Ever the delightful host, my friend had left breakfast for me. The croissants fought with the hunks of cheese for space on the blue ceramic plate, both overflowing onto the table. Hmm, small slices of impressionist art transposed into the quotidian. I threw open the French doors in the living room and laughed at the cliché - Mansard slate roofs and clay chimney pots dotted the horizon.

I made a genuine effort to study a bit of grammar but quickly grew bored. Tossing aside my books, I ambled outside to a small restaurant, Camille, for lunch. The air was brisk but I preferred to sit at an outdoor table. Groups of people sat in carefree, laughing groups, shuffling sunglasses-cigarette-cases-and-café-crèmes on the rickety wobbly tables.

The Eiffel tower could be seen in the distance but I did not bother to take a photo and left my camera tucked away in my purse, hoping my imagination would help me recall my brief stint in the city of delicacies. There was a sudden cacophony of voices passing my enclave on the street corner and I marveled at a group of women. There was nothing remarkable about either their attire or their beauty but I was intrigued by their arrogance as they strode past, with hips swaying and a resounding click clack of their heels echoing in the cobblestone street. Their sensual-chic-and-elegant manner and confidence were contagious and I made a mental note to myself to only wear heels going forward, regardless of how uncomfortable they might be. Learning to sway my hips might prove a bit more complicated. 

I felt a vibration in my pocket and, empowered by the scents of this hypnotic city, shut off my blackberry. Taking another sip from the wine glass that seemed to never be depleted of its resource, I had to restrain myself from laughing as any stress that had insisted on traveling with me cross continent, melted away. So this is what it feels like to live in Paris.

Leaving Camille and walking towards the river, I came across a small patisserie tucked away at the end of a deserted street. The first step in becoming not-an-obvious-foreigner-who-slaughters-the-language-but-an-outwardly-enviable-woman-who-adapted-to-French-life would be to eat my way through the city. Perhaps I could nibble a bit from all the stands and cafes I passed? Could my waistline assume such a challenge?

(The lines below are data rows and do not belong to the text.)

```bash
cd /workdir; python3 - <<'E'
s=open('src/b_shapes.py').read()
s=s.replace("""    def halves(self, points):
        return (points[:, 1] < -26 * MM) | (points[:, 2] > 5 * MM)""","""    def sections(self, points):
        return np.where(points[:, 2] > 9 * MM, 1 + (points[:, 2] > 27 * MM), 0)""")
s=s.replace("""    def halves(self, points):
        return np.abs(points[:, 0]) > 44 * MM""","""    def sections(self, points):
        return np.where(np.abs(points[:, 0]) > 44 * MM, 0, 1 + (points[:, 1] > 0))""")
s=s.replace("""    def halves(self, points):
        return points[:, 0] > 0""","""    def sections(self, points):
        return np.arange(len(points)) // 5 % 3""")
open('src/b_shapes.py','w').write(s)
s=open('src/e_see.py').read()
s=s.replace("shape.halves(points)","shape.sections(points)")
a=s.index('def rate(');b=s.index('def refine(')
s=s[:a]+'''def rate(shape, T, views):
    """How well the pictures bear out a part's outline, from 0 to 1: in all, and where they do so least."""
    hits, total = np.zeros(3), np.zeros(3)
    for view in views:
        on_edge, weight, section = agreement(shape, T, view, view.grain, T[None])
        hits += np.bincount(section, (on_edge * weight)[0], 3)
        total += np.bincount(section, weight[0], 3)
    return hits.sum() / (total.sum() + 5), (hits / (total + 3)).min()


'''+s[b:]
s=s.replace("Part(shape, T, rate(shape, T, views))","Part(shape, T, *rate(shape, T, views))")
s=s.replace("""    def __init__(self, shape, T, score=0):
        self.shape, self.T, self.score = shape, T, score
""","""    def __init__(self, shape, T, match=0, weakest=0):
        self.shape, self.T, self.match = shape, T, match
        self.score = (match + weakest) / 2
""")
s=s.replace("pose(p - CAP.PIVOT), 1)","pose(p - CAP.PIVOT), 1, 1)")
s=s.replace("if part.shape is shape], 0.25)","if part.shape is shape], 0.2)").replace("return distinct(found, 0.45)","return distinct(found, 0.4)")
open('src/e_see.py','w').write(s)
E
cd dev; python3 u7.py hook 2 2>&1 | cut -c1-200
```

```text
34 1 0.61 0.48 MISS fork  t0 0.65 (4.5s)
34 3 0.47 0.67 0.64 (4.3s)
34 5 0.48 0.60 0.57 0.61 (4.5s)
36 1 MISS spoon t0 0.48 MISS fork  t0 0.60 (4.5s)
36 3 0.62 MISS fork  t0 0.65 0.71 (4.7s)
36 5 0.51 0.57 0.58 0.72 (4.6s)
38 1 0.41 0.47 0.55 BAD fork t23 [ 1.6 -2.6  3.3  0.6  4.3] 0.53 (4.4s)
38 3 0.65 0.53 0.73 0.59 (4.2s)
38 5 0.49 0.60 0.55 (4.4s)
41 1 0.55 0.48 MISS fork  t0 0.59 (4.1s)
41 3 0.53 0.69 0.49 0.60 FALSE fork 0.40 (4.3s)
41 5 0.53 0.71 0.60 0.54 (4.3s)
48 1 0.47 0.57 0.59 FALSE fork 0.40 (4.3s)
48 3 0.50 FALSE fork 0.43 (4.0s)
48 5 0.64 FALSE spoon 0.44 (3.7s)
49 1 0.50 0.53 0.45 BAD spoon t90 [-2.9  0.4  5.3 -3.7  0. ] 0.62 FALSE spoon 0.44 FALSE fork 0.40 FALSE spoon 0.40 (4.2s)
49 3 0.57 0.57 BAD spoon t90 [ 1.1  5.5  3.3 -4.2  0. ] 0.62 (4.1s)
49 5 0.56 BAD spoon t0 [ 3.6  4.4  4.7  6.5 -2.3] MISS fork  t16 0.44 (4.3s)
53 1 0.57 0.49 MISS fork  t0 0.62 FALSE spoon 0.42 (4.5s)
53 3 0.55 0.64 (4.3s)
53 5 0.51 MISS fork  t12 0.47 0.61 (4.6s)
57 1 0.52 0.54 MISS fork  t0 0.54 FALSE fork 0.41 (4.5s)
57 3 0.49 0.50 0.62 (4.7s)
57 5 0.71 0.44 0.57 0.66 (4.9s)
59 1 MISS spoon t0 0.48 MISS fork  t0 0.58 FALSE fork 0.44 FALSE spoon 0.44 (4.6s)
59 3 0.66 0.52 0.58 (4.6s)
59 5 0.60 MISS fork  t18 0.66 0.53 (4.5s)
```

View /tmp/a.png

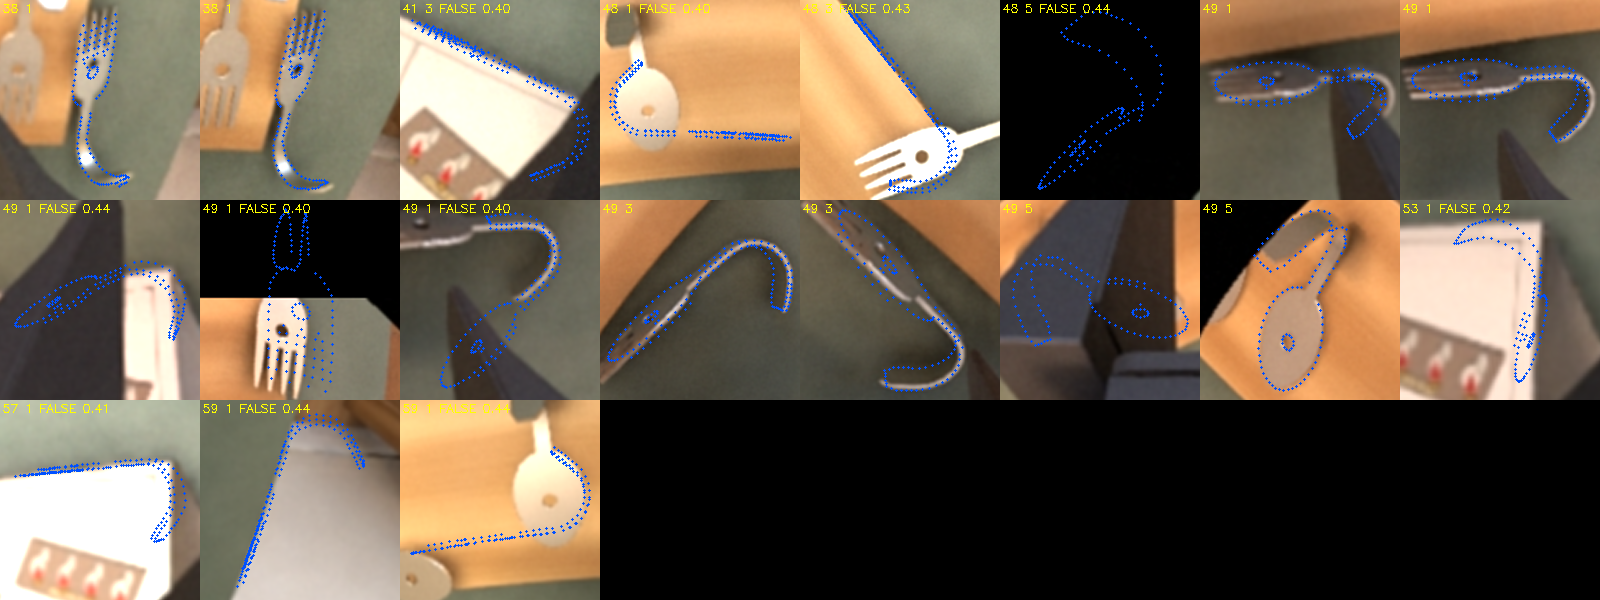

After having had engaged in a seemingly innocuous flirtation with the baker, I sat outside on a park bench to relish every morsel of my pain au chocolaté. Despite his octogenarian status, crooked teeth, and corpulent belly, he had managed to seduce me as he flirted outrageously, spicing his flow of compliments with oohs, ahhs and mon chéri. I suppose his scintillating ability to create a masterpiece out of chocolate, butter and eggs had helped as well. .

I meandered down a path, the blurred lights garlanding the narrow passageway, and came across a market. While it is a novelty in NY find asparagus spears lying in stacked bundles side by side juxtaposed by baskets of ripened cheeses and barrels of bitter-sweet apples, here it is an assumed luxury for the life of a Parisian. I was not immune to the constant sensory assault that was Paris and found myself tasting-pinching-licking-drinking-sipping-crunching all the tidbits to which I was invited by the boisterous vendors.

I had no schedule, no appointments, no commitments and so I wandered the streets, enjoying the serendipity of not having plans other than to devour the myriad of tastes, sights and sounds which quite confounded the senses.

Flipping through a magazine I came across an advertisement for a cooking course and was intrigued by the idea. Until I remembered my inability to cook even the simplest of dishes without producing a bowl of slop coupled with my fear of being chastised by a presumptuous chef in French. Bah, as the little train, I mumbled to myself “I think I can I think I can” and walked to the school, almost hoping that the class would be full and I would be liberated of this silly endeavor.

Quite shyly, like a lumbering mountaineer entering a room filled with debonair men in tails, I peeked into the classroom. Alas, the chef and teacher was a sweet and approachable man who welcomed me into the room with a grand sweep of his arm.

Seated at one of the tables was a man of exceptional allure, whose eyes flashed with both mischief and promise.